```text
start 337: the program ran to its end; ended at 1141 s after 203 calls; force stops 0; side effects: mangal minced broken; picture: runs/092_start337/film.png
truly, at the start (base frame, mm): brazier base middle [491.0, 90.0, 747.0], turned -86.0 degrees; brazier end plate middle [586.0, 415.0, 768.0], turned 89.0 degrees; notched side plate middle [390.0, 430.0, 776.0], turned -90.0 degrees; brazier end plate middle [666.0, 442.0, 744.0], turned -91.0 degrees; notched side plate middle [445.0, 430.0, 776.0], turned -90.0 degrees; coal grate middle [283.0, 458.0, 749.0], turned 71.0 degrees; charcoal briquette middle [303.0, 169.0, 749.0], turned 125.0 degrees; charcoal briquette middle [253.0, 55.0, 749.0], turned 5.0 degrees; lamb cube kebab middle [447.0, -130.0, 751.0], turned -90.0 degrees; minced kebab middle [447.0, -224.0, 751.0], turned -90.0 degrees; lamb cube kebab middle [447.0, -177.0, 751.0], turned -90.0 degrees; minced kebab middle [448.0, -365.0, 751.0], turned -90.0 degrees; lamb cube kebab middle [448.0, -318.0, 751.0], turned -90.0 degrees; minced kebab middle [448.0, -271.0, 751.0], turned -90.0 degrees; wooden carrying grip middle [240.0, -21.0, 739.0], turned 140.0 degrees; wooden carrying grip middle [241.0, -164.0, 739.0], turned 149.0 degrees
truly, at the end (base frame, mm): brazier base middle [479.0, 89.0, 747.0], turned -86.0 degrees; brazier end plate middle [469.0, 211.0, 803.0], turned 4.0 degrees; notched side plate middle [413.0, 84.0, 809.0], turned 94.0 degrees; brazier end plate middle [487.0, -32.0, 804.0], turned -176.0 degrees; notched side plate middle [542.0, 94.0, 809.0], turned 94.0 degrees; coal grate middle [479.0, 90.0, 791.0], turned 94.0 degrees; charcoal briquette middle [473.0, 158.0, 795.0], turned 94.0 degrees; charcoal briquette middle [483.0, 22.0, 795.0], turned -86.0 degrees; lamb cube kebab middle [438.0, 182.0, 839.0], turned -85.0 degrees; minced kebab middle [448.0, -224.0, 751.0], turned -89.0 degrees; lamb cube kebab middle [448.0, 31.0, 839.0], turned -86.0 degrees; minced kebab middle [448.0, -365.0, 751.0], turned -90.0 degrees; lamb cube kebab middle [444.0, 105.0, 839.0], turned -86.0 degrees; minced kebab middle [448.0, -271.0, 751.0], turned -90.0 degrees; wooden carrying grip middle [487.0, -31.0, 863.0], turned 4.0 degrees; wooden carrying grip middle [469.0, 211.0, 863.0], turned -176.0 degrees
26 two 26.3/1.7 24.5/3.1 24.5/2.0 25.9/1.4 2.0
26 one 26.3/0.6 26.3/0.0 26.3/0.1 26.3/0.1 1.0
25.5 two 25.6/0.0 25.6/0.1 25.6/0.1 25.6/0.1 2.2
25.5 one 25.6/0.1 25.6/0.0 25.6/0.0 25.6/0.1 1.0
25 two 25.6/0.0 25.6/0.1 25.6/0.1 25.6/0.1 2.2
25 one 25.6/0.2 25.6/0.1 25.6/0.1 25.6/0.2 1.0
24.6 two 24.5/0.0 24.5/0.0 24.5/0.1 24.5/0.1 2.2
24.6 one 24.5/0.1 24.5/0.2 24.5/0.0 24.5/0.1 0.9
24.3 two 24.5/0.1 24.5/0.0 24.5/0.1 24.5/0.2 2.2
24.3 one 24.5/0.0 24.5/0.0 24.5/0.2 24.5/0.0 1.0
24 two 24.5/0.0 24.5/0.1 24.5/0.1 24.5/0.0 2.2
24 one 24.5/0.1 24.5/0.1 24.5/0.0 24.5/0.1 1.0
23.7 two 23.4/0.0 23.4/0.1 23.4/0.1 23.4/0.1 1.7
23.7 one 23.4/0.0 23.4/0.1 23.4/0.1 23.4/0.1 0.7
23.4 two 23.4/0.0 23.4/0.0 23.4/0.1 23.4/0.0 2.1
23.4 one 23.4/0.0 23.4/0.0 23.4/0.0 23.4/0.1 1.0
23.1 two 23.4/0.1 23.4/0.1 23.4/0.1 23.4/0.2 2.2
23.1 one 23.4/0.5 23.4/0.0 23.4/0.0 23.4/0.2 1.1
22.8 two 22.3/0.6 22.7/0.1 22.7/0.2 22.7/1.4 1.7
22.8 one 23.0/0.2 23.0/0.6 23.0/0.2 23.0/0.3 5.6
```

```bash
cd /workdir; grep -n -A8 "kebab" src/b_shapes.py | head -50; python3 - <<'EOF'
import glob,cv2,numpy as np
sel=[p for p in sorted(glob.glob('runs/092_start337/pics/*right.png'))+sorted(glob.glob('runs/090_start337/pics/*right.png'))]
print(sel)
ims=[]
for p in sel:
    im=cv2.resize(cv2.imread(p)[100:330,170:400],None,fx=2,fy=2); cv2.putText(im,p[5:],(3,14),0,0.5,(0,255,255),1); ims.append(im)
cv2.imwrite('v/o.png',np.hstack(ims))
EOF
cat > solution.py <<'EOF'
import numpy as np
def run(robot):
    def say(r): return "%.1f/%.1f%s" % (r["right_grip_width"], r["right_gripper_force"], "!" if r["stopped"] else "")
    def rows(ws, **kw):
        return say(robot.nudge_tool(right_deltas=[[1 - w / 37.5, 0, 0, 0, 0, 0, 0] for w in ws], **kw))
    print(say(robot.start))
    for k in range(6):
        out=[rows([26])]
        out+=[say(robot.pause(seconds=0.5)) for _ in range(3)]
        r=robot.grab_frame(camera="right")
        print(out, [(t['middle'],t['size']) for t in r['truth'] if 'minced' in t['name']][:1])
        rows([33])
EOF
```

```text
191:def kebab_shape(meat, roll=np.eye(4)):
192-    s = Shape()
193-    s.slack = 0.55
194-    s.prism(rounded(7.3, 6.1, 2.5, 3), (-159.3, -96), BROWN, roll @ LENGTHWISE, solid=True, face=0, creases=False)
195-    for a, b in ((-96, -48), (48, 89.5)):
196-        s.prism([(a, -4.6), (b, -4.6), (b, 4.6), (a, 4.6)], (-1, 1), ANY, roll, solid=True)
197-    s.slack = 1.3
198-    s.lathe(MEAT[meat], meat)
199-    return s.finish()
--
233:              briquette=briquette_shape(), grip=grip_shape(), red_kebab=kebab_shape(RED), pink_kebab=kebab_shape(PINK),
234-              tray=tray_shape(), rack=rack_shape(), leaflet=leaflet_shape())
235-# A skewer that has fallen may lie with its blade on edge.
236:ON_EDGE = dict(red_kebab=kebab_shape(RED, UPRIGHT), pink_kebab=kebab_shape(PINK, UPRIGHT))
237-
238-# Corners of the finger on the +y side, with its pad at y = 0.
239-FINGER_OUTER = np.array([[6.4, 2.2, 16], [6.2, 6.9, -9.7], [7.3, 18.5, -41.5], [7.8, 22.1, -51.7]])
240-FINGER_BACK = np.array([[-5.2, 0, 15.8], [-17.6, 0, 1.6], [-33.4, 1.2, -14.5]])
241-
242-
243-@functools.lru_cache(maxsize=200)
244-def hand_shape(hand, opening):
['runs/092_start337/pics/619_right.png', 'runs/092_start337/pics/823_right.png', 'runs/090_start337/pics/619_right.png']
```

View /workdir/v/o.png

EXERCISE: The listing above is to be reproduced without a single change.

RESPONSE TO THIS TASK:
```text
start 337: the program ran to its end; ended at 1141 s after 203 calls; force stops 0; side effects: mangal minced broken; picture: runs/092_start337/film.png
truly, at the start (base frame, mm): brazier base middle [491.0, 90.0, 747.0], turned -86.0 degrees; brazier end plate middle [586.0, 415.0, 768.0], turned 89.0 degrees; notched side plate middle [390.0, 430.0, 776.0], turned -90.0 degrees; brazier end plate middle [666.0, 442.0, 744.0], turned -91.0 degrees; notched side plate middle [445.0, 430.0, 776.0], turned -90.0 degrees; coal grate middle [283.0, 458.0, 749.0], turned 71.0 degrees; charcoal briquette middle [303.0, 169.0, 749.0], turned 125.0 degrees; charcoal briquette middle [253.0, 55.0, 749.0], turned 5.0 degrees; lamb cube kebab middle [447.0, -130.0, 751.0], turned -90.0 degrees; minced kebab middle [447.0, -224.0, 751.0], turned -90.0 degrees; lamb cube kebab middle [447.0, -177.0, 751.0], turned -90.0 degrees; minced kebab middle [448.0, -365.0, 751.0], turned -90.0 degrees; lamb cube kebab middle [448.0, -318.0, 751.0], turned -90.0 degrees; minced kebab middle [448.0, -271.0, 751.0], turned -90.0 degrees; wooden carrying grip middle [240.0, -21.0, 739.0], turned 140.0 degrees; wooden carrying grip middle [241.0, -164.0, 739.0], turned 149.0 degrees
truly, at the end (base frame, mm): brazier base middle [479.0, 89.0, 747.0], turned -86.0 degrees; brazier end plate middle [469.0, 211.0, 803.0], turned 4.0 degrees; notched side plate middle [413.0, 84.0, 809.0], turned 94.0 degrees; brazier end plate middle [487.0, -32.0, 804.0], turned -176.0 degrees; notched side plate middle [542.0, 94.0, 809.0], turned 94.0 degrees; coal grate middle [479.0, 90.0, 791.0], turned 94.0 degrees; charcoal briquette middle [473.0, 158.0, 795.0], turned 94.0 degrees; charcoal briquette middle [483.0, 22.0, 795.0], turned -86.0 degrees; lamb cube kebab middle [438.0, 182.0, 839.0], turned -85.0 degrees; minced kebab middle [448.0, -224.0, 751.0], turned -89.0 degrees; lamb cube kebab middle [448.0, 31.0, 839.0], turned -86.0 degrees; minced kebab middle [448.0, -365.0, 751.0], turned -90.0 degrees; lamb cube kebab middle [444.0, 105.0, 839.0], turned -86.0 degrees; minced kebab middle [448.0, -271.0, 751.0], turned -90.0 degrees; wooden carrying grip middle [487.0, -31.0, 863.0], turned 4.0 degrees; wooden carrying grip middle [469.0, 211.0, 863.0], turned -176.0 degrees
26 two 26.3/1.7 24.5/3.1 24.5/2.0 25.9/1.4 2.0
26 one 26.3/0.6 26.3/0.0 26.3/0.1 26.3/0.1 1.0
25.5 two 25.6/0.0 25.6/0.1 25.6/0.1 25.6/0.1 2.2
25.5 one 25.6/0.1 25.6/0.0 25.6/0.0 25.6/0.1 1.0
25 two 25.6/0.0 25.6/0.1 25.6/0.1 25.6/0.1 2.2
25 one 25.6/0.2 25.6/0.1 25.6/0.1 25.6/0.2 1.0
24.6 two 24.5/0.0 24.5/0.0 24.5/0.1 24.5/0.1 2.2
24.6 one 24.5/0.1 24.5/0.2 24.5/0.0 24.5/0.1 0.9
24.3 two 24.5/0.1 24.5/0.0 24.5/0.1 24.5/0.2 2.2
24.3 one 24.5/0.0 24.5/0.0 24.5/0.2 24.5/0.0 1.0
24 two 24.5/0.0 24.5/0.1 24.5/0.1 24.5/0.0 2.2
24 one 24.5/0.1 24.5/0.1 24.5/0.0 24.5/0.1 1.0
23.7 two 23.4/0.0 23.4/0.1 23.4/0.1 23.4/0.1 1.7
23.7 one 23.4/0.0 23.4/0.1 23.4/0.1 23.4/0.1 0.7
23.4 two 23.4/0.0 23.4/0.0 23.4/0.1 23.4/0.0 2.1
23.4 one 23.4/0.0 23.4/0.0 23.4/0.0 23.4/0.1 1.0
23.1 two 23.4/0.1 23.4/0.1 23.4/0.1 23.4/0.2 2.2
23.1 one 23.4/0.5 23.4/0.0 23.4/0.0 23.4/0.2 1.1
22.8 two 22.3/0.6 22.7/0.1 22.7/0.2 22.7/1.4 1.7
22.8 one 23.0/0.2 23.0/0.6 23.0/0.2 23.0/0.3 5.6
```

```bash
cd /workdir; grep -n -A8 "kebab" src/b_shapes.py | head -50; python3 - <<'EOF'
import glob,cv2,numpy as np
sel=[p for p in sorted(glob.glob('runs/092_start337/pics/*right.png'))+sorted(glob.glob('runs/090_start337/pics/*right.png'))]
print(sel)
ims=[]
for p in sel:
    im=cv2.resize(cv2.imread(p)[100:330,170:400],None,fx=2,fy=2); cv2.putText(im,p[5:],(3,14),0,0.5,(0,255,255),1); ims.append(im)
cv2.imwrite('v/o.png',np.hstack(ims))
EOF
cat > solution.py <<'EOF'
import numpy as np
def run(robot):
    def say(r): return "%.1f/%.1f%s" % (r["right_grip_width"], r["right_gripper_force"], "!" if r["stopped"] else "")
    def rows(ws, **kw):
        return say(robot.nudge_tool(right_deltas=[[1 - w / 37.5, 0, 0, 0, 0, 0, 0] for w in ws], **kw))
    print(say(robot.start))
    for k in range(6):
        out=[rows([26])]
        out+=[say(robot.pause(seconds=0.5)) for _ in range(3)]
        r=robot.grab_frame(camera="right")
        print(out, [(t['middle'],t['size']) for t in r['truth'] if 'minced' in t['name']][:1])
        rows([33])
EOF
```

```text
191:def kebab_shape(meat, roll=np.eye(4)):
192-    s = Shape()
193-    s.slack = 0.55
194-    s.prism(rounded(7.3, 6.1, 2.5, 3), (-159.3, -96), BROWN, roll @ LENGTHWISE, solid=True, face=0, creases=False)
195-    for a, b in ((-96, -48), (48, 89.5)):
196-        s.prism([(a, -4.6), (b, -4.6), (b, 4.6), (a, 4.6)], (-1, 1), ANY, roll, solid=True)
197-    s.slack = 1.3
198-    s.lathe(MEAT[meat], meat)
199-    return s.finish()
--
233:              briquette=briquette_shape(), grip=grip_shape(), red_kebab=kebab_shape(RED), pink_kebab=kebab_shape(PINK),
234-              tray=tray_shape(), rack=rack_shape(), leaflet=leaflet_shape())
235-# A skewer that has fallen may lie with its blade on edge.
236:ON_EDGE = dict(red_kebab=kebab_shape(RED, UPRIGHT), pink_kebab=kebab_shape(PINK, UPRIGHT))
237-
238-# Corners of the finger on the +y side, with its pad at y = 0.
239-FINGER_OUTER = np.array([[6.4, 2.2, 16], [6.2, 6.9, -9.7], [7.3, 18.5, -41.5], [7.8, 22.1, -51.7]])
240-FINGER_BACK = np.array([[-5.2, 0, 15.8], [-17.6, 0, 1.6], [-33.4, 1.2, -14.5]])
241-
242-
243-@functools.lru_cache(maxsize=200)
244-def hand_shape(hand, opening):
['runs/092_start337/pics/619_right.png', 'runs/092_start337/pics/823_right.png', 'runs/090_start337/pics/619_right.png']
```

View /workdir/v/o.png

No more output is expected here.